We are not expecting AI to understand our campaign strategies or local market, no. This is about the creative, the what, after we have decided our why, when, where, and how’s. There is however the most essential of essential factors unanswered for, and that is effectiveness – can these AI generated ads make people act, influence opinion, generate attention, or increase mental availability better or equal to non-AI generated ads? 

Current research suggests that the answer is yes: potentially. A recent Lumen Spotlight study testing Seedtag creatives for Diageo found that when optimised by Seedtag’s proprietary GenAI creative tools, the ads generated significantly more attention overall in comparison to Lumen benchmarks, aligning with positive lifts seen in Seedtags own data.

In December last year researchers from the University of Hamburg developed an algorithm, trained on consumer responses and existing human-made visual ad creatives from Nio and Polestar, that not only produced ads consistently more effective at different levels of the purchase funnel, but that could be “fine-tuned” for specific short-term marketing objectives.

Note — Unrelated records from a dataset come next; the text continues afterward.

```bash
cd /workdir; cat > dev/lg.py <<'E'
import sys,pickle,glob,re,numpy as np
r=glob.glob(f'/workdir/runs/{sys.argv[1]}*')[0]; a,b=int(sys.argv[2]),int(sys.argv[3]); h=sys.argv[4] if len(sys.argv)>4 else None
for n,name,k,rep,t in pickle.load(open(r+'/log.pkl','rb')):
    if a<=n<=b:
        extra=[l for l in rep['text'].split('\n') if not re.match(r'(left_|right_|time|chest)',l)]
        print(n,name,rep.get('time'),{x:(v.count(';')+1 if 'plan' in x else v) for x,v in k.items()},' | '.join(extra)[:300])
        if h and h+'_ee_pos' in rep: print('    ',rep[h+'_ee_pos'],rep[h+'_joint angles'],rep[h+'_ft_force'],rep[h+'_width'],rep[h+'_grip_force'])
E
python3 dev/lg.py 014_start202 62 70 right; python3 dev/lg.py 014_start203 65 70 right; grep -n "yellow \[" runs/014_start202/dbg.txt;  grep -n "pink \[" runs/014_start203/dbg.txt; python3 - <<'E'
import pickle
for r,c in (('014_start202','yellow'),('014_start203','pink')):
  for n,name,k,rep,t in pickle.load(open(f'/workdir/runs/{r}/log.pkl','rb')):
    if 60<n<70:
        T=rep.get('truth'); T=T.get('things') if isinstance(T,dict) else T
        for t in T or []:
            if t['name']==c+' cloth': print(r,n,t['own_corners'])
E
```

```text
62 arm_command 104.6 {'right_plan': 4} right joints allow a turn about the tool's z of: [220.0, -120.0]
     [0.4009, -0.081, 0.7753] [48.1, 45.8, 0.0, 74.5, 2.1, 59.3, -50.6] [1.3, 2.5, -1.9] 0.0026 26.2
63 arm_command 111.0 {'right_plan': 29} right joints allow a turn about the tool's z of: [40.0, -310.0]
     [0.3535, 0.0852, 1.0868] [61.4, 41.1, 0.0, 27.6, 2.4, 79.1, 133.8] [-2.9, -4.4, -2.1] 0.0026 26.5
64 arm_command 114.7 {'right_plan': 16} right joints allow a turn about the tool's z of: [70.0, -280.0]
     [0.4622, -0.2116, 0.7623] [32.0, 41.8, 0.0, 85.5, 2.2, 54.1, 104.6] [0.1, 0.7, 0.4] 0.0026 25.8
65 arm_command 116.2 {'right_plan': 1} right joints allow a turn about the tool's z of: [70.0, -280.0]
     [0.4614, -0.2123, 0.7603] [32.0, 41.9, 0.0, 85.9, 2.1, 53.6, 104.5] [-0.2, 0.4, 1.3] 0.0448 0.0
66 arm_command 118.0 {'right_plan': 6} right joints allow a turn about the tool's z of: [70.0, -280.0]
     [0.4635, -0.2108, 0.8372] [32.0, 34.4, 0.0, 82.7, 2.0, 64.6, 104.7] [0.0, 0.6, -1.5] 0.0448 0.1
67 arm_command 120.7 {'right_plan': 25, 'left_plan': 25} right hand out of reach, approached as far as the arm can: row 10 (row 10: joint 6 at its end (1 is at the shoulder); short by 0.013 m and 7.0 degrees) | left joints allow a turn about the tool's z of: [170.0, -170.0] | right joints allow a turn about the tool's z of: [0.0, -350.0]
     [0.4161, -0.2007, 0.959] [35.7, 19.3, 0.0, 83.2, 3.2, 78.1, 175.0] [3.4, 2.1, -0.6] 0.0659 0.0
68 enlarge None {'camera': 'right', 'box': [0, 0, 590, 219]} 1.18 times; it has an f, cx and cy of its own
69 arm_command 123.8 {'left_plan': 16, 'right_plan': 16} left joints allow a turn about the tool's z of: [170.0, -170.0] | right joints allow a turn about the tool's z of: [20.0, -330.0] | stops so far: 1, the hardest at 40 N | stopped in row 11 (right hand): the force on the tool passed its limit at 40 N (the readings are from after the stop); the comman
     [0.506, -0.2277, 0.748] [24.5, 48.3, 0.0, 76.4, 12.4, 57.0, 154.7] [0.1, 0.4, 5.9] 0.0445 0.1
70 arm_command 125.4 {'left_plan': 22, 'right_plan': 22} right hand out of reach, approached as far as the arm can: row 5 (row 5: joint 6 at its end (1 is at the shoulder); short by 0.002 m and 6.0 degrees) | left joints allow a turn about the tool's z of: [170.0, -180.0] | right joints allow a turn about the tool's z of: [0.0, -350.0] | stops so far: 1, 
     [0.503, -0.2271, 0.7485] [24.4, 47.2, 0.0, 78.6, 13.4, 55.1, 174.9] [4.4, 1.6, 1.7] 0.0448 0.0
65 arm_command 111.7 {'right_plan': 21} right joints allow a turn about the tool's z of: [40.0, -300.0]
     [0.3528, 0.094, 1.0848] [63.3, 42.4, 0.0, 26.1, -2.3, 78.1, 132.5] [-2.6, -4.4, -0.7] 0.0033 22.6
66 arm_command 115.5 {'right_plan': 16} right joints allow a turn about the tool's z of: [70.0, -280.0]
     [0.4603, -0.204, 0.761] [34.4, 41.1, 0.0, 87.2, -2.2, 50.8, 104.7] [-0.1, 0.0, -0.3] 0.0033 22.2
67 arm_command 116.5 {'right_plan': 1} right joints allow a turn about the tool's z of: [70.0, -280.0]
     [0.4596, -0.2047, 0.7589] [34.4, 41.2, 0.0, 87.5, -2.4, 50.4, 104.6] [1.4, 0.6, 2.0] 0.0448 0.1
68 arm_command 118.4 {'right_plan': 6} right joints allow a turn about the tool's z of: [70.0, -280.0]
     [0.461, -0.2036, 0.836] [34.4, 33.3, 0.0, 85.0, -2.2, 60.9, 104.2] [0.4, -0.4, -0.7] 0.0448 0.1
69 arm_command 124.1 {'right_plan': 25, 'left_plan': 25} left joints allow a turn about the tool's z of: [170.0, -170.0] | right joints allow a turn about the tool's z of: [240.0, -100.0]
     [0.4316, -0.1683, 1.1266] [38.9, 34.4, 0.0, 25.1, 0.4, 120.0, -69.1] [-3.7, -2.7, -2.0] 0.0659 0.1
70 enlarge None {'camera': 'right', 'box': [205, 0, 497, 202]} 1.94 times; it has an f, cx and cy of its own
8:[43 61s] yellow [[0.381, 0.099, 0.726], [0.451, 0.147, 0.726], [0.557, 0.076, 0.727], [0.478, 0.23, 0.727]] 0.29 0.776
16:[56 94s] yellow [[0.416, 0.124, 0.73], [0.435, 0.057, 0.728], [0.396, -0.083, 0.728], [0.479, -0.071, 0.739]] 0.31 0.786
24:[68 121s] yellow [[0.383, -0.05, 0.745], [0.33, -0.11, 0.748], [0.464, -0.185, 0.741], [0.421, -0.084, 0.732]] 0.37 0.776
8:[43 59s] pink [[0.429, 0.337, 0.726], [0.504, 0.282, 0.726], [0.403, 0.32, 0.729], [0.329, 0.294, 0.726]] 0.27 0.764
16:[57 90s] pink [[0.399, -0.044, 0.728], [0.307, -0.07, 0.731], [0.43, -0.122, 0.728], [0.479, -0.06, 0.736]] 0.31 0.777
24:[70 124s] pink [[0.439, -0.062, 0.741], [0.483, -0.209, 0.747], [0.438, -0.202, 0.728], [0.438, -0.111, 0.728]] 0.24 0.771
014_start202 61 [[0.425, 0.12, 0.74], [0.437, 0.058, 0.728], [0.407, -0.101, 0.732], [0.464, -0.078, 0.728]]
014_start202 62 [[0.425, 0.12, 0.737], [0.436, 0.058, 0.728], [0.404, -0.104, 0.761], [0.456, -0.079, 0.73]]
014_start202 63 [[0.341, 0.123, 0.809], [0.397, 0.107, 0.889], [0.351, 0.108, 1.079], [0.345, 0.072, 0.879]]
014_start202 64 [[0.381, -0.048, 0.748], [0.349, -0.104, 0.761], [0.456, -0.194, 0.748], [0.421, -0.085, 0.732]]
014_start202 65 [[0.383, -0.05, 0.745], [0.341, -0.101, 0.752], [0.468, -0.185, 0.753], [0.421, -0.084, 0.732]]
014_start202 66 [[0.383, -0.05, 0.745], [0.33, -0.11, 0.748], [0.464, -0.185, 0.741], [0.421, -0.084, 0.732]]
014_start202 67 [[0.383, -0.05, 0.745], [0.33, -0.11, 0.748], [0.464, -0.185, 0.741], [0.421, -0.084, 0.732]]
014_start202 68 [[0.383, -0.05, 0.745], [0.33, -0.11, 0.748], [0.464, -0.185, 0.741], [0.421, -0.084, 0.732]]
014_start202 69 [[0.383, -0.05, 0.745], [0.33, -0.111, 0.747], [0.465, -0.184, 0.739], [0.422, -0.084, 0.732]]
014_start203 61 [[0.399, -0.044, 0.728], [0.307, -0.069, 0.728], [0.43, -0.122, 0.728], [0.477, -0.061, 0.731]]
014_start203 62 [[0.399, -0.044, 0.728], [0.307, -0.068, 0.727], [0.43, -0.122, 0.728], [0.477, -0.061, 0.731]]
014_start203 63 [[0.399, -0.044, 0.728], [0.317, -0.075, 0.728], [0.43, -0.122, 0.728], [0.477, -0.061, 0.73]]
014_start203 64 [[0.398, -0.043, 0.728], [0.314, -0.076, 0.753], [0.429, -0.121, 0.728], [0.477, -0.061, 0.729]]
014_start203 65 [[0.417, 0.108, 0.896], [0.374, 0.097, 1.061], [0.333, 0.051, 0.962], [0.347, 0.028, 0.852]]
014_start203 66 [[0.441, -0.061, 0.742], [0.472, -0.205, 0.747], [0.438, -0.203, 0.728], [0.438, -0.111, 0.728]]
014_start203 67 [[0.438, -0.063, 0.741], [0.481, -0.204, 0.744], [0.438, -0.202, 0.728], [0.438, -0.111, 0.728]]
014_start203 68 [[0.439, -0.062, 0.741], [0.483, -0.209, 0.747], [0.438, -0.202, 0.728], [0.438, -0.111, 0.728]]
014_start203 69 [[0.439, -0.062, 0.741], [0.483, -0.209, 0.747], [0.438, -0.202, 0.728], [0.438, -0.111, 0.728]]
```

Further to this, findings from a 2023 Kantar study, where researchers tested nine different ad creatives either generated fully or partially by AI, also suggested that AI creatives have the potential to be at least as good at generating brand impact as creatives created using non-AI methods. Researchers noted specifically that the machine-generated creative had the potential “to drive meaningfulness, difference, and saliency for the brand”. Equal effectiveness delivered with potential for greater efficiency, speed, and scalability is green light territory. 

Realistically though, these are just the first signs of promising life and the skills and expertise of the creative agency, and human beings for that matter, are still crucial. Like any other technology they should be seen as a tool. There are still many known unknowns around AI in general (such as upper and lower funnel effectiveness, ethical considerations, potential over reliance of data-driven decisions) and lest we forget, we are in the early adoption stage after all. Only through more experimentation, research, and adoption will we really start to understand the effects AI can have in this space. 

Will they lead an evolution or revolution in how we create ads in the future? We don’t know. 

But through greater adoption, experimentation, and research we might. Happy ad-venturing.